We're Treating Low Back Pain All Wrong

— Let's reexamine the current approach to treatment

A photo of a mature man sitting on the edge of his bed and holding his painful back.

In December 2019, I attended a National Academies of Sciences workshop on the role of non-pharmacological approaches to pain management. At the end of the meeting, as expected, panelists concluded that more research was needed. However, to my surprise, several scientists also called for immediate action on the approach to treating low back pain. They called for clinicians to implement the evidence we already have into clinical practice; for policymakers to enact payment reform that would support such implementation; for all of us to commit to making the cultural changes needed to ensure that patients have access to the right care from the right provider at the right time.

Where did this response come from?
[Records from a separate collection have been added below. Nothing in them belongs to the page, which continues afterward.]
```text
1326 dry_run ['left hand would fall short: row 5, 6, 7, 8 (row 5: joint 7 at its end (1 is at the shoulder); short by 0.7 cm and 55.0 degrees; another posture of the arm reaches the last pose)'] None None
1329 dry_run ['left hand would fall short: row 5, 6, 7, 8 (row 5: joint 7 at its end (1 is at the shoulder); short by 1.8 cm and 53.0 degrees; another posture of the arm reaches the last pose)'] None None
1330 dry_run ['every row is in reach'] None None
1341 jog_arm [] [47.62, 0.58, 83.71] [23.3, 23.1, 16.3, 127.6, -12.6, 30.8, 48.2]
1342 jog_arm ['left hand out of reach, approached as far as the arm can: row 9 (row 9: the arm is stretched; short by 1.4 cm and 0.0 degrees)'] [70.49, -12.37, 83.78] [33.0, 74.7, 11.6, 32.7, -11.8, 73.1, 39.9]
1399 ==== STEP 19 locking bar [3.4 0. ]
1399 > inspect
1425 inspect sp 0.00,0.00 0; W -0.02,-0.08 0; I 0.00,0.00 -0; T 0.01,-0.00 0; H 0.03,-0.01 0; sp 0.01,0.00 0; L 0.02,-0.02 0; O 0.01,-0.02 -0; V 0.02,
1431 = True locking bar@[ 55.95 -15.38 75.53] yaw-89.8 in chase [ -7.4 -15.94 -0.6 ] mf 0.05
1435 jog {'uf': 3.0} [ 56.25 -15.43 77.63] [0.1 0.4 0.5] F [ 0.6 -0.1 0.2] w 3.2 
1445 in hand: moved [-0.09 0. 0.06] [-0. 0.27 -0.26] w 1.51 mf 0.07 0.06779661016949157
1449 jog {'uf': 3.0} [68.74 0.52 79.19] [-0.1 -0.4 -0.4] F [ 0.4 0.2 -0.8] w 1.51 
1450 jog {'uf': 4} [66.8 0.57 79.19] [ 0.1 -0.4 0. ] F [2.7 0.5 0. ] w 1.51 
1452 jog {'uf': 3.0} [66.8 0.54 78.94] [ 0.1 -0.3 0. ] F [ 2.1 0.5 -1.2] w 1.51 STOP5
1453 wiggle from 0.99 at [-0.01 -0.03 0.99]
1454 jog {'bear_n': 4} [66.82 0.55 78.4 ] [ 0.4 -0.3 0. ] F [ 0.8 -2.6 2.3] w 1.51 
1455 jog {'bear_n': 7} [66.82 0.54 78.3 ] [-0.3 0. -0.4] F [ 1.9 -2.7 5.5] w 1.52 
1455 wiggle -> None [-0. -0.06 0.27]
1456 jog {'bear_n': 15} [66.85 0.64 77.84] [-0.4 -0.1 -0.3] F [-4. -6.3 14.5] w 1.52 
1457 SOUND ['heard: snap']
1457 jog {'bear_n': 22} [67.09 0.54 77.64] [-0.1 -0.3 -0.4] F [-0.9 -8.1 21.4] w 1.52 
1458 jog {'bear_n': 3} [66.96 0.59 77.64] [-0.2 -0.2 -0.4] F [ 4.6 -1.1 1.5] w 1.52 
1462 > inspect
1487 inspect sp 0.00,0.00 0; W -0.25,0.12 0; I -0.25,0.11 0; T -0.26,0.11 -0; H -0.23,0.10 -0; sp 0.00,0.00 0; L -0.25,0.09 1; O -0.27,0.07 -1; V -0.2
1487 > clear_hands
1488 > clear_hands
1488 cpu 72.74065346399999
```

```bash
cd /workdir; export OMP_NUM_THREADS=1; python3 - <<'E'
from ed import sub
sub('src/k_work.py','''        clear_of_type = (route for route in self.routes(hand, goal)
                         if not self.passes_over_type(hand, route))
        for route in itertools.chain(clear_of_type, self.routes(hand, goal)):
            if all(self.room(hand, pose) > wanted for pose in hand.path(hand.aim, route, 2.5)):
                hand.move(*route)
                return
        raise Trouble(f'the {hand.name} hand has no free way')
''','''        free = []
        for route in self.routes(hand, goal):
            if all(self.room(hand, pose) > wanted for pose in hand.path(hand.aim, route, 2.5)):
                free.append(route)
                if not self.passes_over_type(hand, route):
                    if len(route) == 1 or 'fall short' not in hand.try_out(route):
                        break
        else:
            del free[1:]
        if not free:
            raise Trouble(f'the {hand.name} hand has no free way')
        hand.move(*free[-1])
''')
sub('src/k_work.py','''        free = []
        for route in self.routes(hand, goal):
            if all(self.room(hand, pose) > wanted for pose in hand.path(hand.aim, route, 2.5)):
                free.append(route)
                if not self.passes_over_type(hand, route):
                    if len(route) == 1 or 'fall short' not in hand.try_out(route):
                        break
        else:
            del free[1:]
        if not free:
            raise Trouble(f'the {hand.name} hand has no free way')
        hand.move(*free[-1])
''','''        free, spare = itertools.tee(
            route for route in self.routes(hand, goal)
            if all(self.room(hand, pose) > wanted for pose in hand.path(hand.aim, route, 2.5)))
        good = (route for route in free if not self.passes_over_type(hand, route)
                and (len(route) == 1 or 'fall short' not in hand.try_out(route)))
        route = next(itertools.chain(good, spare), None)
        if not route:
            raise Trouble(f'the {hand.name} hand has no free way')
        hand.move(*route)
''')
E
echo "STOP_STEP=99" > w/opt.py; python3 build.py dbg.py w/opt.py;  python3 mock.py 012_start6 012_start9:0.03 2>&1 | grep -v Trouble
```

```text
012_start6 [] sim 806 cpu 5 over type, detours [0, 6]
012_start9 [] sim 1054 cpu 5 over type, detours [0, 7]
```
It stemmed from the fact that low back pain has been over-medicalized, making a very bad problem worse, and the need for realigned incentives that encourage clinicians to follow current evidence and treatment recommendations.

No health condition leads to greater disability or higher costs than low back pain, and commonly used medical treatment approaches often lead to more harm than benefit. Imaging is rarely necessary to develop an evidence-based treatment plan and can exacerbate pain catastrophizing, as well as lead to incidental findings "rabbit holes." Prescription medications may be helpful to some patients in certain circumstances, but overall the risks often outweigh the benefits. According to the CDC, more than 260,000 deaths in America from 1999 to 2020 involved prescription opioids. Non-steroidal anti-inflammatory drugs (NSAIDs) can cause intestinal bleeding, especially in older adults, and are associated with a higher incidence of myocardial infarction. Surgery and corticosteroids can lead to short-term pain relief for some patients but results are often not sustained nor superior to less invasive options.

Most importantly, many of these medical diagnostic and treatment approaches -- early imaging, surgical consults, corticosteroid injections, prescription opioids and NSAIDs -- may actually increase the number of patients who transition from acute to chronic pain.

The problem is not the lack of evidence. The CDC, the Veterans Health Administration, and the American College of Physicians (ACP) have released comprehensive guidelines backed by highly convergent supportive evidence for the management of low back pain. Recommended first line treatments include non-pharmacological approaches such as exercise, education, self-care options, spinal manipulation, acupuncture, and massage. The ACP guideline in particular calls for patients and clinicians to consider the use of non-pharmacological treatment approaches for low back pain before trying prescription medications.

The problem is that we are not following the evidence. There are multiple barriers to widespread implementation of known best practices. Health systems are slow to change, especially when such change may not be in their financial best interests. Orthopedic surgeons are consistently rated among the top health system income generators, bringing in an average of $3.3 million per year. Primary care physicians may not have learned about non-pharmacological treatments in medical school and are often working with frightened patients who understandably want a clear explanation for their pain and a quick fix -- a pill, an injection, even surgery.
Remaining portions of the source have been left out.